Participants were 14,160 women aged 25-69 years with negative cytology participating in the COMparison of HPV genotyping And Cytology Triage (COMPACT) study. Women who were HPV16/18+ were referred to colposcopy. Those with a 12-other hrHPV type underwent repeat cytology after 6 months and those with >abnormal squamous cells of undetermined significance went to colposcopy.

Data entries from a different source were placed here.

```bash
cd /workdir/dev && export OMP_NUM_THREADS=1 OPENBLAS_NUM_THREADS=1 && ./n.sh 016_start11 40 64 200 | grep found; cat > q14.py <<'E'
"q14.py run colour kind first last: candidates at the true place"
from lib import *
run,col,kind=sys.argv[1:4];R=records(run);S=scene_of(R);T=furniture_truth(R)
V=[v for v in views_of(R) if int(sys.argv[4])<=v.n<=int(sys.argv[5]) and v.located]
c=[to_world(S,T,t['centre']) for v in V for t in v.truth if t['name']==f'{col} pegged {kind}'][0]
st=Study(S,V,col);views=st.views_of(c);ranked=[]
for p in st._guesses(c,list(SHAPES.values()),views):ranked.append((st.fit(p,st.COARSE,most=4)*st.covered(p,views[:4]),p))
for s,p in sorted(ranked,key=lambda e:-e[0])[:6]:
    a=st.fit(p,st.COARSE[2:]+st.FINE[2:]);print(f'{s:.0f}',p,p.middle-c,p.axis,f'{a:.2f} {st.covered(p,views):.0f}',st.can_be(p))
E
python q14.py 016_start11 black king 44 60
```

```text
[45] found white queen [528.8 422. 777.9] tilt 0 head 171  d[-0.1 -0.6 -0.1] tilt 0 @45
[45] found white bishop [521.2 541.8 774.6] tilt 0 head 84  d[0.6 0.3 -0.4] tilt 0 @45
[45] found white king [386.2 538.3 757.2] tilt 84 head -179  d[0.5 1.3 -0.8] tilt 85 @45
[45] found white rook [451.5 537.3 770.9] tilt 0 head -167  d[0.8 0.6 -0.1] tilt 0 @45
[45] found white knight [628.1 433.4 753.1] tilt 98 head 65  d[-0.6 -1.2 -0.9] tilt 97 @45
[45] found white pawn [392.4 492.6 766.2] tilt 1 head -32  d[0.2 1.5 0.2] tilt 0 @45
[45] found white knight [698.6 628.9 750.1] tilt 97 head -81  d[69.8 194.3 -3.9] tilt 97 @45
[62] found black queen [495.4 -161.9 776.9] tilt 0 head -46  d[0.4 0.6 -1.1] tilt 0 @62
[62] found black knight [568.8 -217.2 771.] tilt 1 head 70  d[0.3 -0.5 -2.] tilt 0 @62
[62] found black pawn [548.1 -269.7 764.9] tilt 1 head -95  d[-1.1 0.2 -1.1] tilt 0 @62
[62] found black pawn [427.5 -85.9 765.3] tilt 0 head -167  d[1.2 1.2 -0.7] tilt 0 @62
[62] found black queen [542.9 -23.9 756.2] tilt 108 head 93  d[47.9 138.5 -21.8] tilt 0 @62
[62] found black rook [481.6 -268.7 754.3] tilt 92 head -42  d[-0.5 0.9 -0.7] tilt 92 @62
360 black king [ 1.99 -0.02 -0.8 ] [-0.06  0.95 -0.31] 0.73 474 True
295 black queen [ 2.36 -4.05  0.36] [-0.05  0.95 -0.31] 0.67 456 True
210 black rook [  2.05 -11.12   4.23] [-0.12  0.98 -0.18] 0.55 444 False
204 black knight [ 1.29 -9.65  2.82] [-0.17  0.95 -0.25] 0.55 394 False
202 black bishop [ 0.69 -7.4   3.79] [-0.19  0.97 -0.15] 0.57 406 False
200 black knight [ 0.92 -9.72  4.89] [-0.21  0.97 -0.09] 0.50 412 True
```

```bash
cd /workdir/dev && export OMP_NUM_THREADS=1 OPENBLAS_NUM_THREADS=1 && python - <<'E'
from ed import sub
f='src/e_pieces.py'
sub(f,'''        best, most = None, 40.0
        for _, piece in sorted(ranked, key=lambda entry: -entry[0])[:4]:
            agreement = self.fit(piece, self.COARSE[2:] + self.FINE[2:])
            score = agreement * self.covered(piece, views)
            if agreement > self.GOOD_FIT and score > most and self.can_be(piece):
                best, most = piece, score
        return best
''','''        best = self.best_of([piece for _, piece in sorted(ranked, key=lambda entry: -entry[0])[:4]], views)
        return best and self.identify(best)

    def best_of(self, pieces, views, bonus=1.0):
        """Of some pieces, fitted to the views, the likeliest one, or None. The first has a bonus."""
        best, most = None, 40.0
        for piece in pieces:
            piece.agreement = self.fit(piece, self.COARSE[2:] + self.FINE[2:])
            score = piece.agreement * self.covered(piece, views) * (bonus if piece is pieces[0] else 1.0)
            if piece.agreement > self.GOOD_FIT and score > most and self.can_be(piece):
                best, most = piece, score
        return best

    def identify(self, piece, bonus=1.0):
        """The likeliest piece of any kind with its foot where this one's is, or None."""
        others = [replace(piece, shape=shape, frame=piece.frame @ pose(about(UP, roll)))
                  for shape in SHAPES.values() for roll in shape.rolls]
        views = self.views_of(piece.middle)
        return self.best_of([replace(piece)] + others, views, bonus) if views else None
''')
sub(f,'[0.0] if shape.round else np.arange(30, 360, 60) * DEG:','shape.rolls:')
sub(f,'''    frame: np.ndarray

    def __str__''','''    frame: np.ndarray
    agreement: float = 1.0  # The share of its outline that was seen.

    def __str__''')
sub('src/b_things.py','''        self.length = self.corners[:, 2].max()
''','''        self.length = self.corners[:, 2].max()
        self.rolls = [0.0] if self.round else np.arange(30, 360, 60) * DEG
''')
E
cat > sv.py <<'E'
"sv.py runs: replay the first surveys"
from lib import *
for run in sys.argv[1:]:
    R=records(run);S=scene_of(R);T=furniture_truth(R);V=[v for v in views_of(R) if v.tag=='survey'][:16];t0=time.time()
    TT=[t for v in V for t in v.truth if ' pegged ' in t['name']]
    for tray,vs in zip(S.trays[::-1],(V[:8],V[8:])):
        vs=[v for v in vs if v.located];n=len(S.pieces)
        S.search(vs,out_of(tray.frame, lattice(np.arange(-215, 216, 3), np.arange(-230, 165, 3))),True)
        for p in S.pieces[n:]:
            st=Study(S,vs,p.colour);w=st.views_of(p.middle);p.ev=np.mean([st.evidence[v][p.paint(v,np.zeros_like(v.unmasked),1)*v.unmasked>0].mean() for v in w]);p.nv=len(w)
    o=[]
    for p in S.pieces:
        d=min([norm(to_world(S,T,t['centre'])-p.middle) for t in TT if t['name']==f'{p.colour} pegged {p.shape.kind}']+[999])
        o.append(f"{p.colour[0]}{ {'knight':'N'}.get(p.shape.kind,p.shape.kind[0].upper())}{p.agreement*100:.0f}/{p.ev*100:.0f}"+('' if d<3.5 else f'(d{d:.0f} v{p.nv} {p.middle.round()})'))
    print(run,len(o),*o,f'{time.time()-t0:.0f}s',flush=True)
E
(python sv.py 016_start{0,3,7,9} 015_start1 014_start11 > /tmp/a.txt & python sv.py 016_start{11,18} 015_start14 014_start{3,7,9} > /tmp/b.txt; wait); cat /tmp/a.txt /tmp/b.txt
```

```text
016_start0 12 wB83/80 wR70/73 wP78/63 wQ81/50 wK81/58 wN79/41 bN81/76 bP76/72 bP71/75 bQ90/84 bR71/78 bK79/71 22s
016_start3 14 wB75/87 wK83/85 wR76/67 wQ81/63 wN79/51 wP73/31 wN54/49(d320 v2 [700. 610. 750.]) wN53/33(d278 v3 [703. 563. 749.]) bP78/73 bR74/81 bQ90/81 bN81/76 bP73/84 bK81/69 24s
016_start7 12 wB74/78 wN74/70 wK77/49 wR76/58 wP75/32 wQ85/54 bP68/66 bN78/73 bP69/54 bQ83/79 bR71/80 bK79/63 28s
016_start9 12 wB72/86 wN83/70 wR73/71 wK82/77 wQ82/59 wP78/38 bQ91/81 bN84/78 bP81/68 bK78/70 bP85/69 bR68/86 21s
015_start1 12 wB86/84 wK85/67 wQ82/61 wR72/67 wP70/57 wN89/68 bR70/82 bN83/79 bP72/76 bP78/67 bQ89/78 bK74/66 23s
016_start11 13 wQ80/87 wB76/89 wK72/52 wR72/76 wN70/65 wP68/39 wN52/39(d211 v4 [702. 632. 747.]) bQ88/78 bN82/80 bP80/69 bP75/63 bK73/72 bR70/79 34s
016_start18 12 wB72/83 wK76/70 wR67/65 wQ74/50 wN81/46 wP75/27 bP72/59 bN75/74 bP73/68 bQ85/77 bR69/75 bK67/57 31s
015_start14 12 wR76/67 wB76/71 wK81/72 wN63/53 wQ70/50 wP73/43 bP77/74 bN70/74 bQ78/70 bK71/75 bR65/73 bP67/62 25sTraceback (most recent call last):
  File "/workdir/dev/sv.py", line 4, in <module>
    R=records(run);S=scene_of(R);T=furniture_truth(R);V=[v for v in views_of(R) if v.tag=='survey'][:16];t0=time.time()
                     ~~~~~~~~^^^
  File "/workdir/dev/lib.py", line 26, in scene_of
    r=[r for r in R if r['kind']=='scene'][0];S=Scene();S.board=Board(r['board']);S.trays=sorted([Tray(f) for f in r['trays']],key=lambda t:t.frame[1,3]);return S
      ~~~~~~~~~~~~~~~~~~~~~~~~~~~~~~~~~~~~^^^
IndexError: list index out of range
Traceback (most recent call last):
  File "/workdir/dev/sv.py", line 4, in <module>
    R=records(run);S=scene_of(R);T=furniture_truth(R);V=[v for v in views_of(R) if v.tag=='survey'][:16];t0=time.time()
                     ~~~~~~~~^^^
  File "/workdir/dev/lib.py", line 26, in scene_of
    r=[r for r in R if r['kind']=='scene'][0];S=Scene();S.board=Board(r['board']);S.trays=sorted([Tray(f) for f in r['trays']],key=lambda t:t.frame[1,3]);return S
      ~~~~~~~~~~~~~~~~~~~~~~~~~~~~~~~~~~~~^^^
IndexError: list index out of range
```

Absolute risk of >CIN2 in HPV16/18+ women was 19.5% (95% CI=12.4%-29.4%). In women 25-29 years and HPV16+ it was 40.0% (95% CI=11.8%-76.9%). Absolute risk of >CIN3 in women HPV16/18+ was 11.0% (95% CI=5.9%-19.6%). For women 30-39 years and HPV16+ it was 23.1% (95% CI=5.0%-53.8%). Overall risk of >CIN2, >CIN3 in women with a 12-other hrHPV HPV type was 5.6% (95% CI=3.1%-10.0%) and 3.4% (95% CI=1.6%-7.2%) respectively. RR of >CIN2, >CIN3 in HPV16/18+ vs. 12-other hrHPV was 3.5 (95% CI=1.7-7.3) and 3.3 (95% CI=1.2-8.8), respectively.
Primary HPV screening with HPV16/18 partial genotyping is a promising strategy to identify women at current/future risk of >CIN2 in Japan without over-referral to colposcopy.
Trial Registration: UMIN Clinical Trials Registry Identifier: UMIN000013203.
细胞学为基础的筛查方案显著降低了宫颈癌的死亡率和发病率,但全球共识认为,人乳头瘤病毒(HPV)的初次检测增加了高级别宫颈上皮内瘤变(CIN)和浸润性癌的检出率。然而,对于 HPV 阳性女性的最佳分流策略,可能因具体情况而异。我们比较了 HPV16/18 阳性与其他 12 种高危型 HPV(hrHPV)的女性在细胞学阴性后 12 个月内发生 >CIN2/3 的绝对风险和相对风险(RR),以确定发生高级别疾病风险最高的女性,并允许对其他 hrHPV 感染的女性进行侵袭性较小的管理。
本研究纳入了年龄在 25-69 岁、细胞学阴性的 14160 名女性,她们参加了 HPV 基因分型和细胞学分流(COMPACT)研究。HPV16/18 阳性的女性被转诊至阴道镜检查,而其他 12 种 hrHPV 阳性的女性则在 6 个月后行重复细胞学检查,如果发现 >非典型鳞状细胞意义不明确,行阴道镜检查。
HPV16/18 阳性女性发生 >CIN2 的绝对风险为 19.5%(95%可信区间:12.4%-29.4%)。在 25-29 岁和 HPV16 阳性的女性中,该风险为 40.0%(95%可信区间:11.8%-76.9%)。HPV16/18 阳性女性发生 >CIN3 的绝对风险为 11.0%(95%可信区间:5.9%-19.6%)。在 30-39 岁和 HPV16 阳性的女性中,该风险为 23.1%(95%可信区间:5.0%-53.8%)。其他 12 种 hrHPV 阳性女性的总体 >CIN2 和 >CIN3 风险分别为 5.6%(95%可信区间:3.1%-10.0%)和 3.4%(95%可信区间:1.6%-7.2%)。HPV16/18 阳性 vs. 其他 12 种 hrHPV 的 >CIN2 和 >CIN3 的 RR 分别为 3.5(95%可信区间:1.7-7.3)和 3.3(95%可信区间:1.2-8.8)。
在日本,使用 HPV16/18 部分基因分型进行原发性 HPV 筛查是一种很有前途的策略,可以识别当前/未来发生 >CIN2 的女性,而不会过度转诊至阴道镜检查。
临床试验注册:UMIN 临床研究注册标识:UMIN000013203。